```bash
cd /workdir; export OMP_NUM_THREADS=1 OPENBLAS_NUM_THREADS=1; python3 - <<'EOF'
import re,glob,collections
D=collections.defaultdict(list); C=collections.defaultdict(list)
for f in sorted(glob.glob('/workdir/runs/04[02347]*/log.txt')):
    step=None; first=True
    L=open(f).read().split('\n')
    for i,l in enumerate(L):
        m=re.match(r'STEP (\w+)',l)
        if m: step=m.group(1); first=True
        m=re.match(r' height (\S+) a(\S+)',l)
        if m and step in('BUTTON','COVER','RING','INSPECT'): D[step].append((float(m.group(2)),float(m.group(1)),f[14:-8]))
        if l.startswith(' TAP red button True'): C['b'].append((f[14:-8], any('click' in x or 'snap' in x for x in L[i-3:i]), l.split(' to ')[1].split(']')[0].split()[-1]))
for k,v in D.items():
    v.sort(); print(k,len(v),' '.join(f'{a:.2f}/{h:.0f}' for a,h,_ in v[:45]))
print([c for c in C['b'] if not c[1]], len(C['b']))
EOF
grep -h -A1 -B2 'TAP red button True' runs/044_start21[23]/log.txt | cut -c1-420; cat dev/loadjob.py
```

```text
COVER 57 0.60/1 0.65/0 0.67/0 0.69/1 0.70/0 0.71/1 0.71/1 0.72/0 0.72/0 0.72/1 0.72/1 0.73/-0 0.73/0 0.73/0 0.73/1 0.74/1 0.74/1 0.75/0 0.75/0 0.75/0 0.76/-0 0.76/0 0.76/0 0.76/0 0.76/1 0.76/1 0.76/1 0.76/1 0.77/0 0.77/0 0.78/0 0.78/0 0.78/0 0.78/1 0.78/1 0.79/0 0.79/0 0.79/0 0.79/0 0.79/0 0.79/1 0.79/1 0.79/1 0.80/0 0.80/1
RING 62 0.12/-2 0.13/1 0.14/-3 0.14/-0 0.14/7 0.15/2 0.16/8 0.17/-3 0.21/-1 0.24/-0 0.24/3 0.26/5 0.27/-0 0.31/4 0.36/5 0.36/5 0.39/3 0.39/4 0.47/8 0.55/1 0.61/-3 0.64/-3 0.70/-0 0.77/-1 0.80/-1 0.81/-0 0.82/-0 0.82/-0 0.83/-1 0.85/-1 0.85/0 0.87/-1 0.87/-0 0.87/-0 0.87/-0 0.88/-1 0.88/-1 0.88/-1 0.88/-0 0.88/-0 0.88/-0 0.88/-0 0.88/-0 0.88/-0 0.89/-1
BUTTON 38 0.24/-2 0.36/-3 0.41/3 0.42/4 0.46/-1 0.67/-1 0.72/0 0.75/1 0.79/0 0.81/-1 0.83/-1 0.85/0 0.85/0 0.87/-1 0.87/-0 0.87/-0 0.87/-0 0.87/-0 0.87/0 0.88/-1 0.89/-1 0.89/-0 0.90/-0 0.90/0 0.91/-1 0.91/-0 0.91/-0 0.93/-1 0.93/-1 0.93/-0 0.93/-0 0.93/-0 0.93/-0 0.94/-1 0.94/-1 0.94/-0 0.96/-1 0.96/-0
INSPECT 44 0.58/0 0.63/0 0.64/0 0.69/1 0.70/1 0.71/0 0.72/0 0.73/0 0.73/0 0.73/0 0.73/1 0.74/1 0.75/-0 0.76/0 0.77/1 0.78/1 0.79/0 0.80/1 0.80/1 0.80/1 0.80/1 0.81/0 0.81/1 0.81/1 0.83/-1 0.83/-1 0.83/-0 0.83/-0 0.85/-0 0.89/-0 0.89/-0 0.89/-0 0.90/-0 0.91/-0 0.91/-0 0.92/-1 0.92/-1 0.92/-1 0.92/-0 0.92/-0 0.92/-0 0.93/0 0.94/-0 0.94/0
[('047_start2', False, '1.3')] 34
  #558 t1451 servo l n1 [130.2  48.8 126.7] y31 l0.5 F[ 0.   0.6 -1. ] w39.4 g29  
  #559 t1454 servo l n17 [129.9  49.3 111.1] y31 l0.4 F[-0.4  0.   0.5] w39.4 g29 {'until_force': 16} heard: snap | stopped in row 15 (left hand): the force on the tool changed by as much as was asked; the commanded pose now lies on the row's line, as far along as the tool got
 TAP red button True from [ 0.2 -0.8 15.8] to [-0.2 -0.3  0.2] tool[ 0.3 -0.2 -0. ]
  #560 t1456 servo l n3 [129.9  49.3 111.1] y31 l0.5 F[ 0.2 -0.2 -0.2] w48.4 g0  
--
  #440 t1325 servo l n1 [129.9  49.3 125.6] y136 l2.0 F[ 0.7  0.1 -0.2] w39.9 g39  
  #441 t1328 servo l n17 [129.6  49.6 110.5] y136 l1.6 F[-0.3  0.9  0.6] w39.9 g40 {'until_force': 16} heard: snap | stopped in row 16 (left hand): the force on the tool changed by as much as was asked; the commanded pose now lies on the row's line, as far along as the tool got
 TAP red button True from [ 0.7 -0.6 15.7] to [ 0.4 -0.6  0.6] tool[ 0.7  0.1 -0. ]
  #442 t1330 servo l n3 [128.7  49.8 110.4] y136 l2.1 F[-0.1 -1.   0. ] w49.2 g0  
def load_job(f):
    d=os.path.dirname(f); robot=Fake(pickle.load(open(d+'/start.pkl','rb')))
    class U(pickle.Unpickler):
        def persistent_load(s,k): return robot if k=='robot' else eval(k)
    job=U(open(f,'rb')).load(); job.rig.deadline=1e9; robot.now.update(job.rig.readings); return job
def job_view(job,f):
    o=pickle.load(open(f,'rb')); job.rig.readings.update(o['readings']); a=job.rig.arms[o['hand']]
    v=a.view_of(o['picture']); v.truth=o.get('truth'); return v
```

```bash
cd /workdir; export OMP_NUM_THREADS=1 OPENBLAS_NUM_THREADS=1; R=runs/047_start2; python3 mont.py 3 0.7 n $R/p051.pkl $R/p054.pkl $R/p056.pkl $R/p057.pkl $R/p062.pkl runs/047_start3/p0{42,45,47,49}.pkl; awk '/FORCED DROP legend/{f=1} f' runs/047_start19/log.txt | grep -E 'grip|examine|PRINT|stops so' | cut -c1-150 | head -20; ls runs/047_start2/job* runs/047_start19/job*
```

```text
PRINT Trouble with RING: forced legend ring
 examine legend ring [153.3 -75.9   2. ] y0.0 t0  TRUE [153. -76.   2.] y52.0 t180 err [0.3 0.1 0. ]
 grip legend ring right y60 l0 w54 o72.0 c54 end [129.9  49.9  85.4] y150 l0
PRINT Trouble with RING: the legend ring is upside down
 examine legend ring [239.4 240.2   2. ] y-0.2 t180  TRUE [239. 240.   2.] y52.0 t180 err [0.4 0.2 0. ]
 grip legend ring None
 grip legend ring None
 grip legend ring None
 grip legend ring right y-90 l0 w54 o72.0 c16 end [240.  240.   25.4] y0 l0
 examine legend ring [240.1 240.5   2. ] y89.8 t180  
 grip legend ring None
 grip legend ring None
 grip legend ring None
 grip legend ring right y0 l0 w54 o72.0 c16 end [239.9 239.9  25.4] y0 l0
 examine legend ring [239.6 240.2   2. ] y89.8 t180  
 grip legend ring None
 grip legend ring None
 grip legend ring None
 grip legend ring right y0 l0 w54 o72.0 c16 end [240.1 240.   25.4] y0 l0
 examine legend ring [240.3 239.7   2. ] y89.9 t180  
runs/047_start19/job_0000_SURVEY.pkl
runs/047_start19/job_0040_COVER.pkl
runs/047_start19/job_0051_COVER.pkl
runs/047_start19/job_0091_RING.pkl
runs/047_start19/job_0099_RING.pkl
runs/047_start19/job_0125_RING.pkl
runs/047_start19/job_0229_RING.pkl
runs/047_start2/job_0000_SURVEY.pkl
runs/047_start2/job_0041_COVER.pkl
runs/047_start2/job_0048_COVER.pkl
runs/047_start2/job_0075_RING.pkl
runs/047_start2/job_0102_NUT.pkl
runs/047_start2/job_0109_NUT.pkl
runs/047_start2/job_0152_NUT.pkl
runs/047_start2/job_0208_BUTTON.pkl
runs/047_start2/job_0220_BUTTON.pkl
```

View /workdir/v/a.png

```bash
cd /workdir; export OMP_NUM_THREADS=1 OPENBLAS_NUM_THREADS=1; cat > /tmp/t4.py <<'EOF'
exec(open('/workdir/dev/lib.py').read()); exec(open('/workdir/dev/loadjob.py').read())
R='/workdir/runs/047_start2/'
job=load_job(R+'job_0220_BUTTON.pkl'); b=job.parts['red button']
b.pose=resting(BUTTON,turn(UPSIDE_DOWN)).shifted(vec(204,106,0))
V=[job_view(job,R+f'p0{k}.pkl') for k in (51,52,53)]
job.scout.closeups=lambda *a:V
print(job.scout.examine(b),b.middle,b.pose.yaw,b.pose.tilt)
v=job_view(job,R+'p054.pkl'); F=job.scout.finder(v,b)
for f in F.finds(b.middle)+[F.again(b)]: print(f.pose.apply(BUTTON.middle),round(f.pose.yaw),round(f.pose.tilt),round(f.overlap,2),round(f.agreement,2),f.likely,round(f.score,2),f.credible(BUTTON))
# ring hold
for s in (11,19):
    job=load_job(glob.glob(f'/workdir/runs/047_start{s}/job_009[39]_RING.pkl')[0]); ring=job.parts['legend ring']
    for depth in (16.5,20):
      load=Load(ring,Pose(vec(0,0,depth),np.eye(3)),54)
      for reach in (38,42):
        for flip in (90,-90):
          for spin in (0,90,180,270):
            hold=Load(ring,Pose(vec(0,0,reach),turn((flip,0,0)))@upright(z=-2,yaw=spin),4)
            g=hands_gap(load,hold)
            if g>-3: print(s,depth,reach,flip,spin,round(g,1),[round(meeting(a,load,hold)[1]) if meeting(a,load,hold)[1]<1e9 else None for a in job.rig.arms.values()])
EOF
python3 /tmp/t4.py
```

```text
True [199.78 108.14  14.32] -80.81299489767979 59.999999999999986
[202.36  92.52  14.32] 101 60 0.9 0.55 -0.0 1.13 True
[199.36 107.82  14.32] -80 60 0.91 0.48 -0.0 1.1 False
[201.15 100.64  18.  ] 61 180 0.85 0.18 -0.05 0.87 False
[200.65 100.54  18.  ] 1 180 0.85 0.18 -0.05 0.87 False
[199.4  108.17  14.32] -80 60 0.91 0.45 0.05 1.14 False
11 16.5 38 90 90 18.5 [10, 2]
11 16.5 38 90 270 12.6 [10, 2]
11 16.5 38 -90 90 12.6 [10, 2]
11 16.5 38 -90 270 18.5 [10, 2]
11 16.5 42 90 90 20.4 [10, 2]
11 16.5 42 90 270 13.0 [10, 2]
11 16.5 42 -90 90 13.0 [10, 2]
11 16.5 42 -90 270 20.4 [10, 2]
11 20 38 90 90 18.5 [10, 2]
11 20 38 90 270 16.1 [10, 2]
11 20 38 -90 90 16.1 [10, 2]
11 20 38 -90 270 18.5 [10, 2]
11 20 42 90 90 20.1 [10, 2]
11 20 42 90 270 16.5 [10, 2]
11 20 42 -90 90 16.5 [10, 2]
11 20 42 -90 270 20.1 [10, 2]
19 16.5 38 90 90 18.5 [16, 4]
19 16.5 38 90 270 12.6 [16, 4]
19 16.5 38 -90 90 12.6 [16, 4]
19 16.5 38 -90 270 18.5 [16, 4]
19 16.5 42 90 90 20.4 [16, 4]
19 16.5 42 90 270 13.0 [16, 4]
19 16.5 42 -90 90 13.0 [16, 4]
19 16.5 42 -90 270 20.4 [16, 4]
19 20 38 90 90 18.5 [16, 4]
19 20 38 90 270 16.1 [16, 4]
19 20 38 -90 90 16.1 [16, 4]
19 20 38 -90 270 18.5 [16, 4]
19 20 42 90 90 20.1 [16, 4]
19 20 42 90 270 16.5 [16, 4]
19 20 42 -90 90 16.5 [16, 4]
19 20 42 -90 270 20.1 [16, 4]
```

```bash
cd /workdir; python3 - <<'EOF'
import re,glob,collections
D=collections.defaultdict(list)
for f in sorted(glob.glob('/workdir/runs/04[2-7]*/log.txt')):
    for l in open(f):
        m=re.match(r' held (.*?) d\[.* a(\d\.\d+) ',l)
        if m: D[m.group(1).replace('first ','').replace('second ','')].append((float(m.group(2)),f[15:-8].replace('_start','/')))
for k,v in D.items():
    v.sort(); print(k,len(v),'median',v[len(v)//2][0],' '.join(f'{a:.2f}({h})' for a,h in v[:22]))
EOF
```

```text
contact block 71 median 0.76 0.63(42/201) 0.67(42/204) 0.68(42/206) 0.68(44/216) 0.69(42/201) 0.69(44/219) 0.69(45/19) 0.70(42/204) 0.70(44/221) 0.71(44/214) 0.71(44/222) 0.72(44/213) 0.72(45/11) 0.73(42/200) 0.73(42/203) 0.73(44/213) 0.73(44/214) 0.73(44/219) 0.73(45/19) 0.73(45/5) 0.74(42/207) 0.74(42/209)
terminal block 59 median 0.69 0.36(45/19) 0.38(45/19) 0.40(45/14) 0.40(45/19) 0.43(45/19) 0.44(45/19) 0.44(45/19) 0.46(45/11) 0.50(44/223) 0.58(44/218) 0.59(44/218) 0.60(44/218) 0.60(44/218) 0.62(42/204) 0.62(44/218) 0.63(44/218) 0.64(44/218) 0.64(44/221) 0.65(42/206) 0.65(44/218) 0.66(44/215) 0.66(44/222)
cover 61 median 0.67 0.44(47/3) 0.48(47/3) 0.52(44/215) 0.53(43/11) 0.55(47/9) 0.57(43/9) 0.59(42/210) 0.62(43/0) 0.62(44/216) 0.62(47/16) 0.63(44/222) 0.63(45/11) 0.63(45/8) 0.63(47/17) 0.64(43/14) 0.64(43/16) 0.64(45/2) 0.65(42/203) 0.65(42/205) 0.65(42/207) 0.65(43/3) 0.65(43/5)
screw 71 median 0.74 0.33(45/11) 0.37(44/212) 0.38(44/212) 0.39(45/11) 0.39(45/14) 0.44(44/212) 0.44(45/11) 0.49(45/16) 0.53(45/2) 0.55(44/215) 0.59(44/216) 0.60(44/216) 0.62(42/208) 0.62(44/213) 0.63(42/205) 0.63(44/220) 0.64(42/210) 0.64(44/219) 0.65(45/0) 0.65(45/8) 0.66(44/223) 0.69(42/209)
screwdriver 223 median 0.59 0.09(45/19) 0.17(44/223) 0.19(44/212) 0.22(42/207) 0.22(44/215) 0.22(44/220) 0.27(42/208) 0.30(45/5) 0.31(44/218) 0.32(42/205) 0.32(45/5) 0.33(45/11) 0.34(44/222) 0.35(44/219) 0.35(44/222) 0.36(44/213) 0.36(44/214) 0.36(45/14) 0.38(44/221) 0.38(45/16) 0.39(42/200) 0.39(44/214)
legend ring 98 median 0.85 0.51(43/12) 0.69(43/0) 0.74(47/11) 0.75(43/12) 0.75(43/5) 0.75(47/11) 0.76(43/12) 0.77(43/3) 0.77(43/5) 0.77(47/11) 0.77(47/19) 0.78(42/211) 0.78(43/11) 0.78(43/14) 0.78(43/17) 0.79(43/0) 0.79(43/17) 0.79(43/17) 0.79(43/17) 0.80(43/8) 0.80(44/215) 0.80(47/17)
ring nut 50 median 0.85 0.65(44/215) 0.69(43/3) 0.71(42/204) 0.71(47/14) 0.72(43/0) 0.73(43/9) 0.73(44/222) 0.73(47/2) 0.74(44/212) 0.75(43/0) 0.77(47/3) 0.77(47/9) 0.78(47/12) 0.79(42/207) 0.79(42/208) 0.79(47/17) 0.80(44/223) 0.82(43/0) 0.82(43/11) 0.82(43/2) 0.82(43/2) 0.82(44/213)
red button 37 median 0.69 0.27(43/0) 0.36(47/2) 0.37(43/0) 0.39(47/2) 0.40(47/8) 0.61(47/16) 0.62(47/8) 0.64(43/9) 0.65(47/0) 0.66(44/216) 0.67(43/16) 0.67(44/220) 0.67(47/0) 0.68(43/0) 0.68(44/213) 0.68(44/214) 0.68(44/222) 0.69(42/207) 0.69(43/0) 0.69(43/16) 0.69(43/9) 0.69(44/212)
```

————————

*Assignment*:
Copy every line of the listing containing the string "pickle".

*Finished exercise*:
    d=os.path.dirname(f); robot=Fake(pickle.load(open(d+'/start.pkl','rb')))
    class U(pickle.Unpickler):
    o=pickle.load(open(f,'rb')); job.rig.readings.update(o['readings']); a=job.rig.arms[o['hand']]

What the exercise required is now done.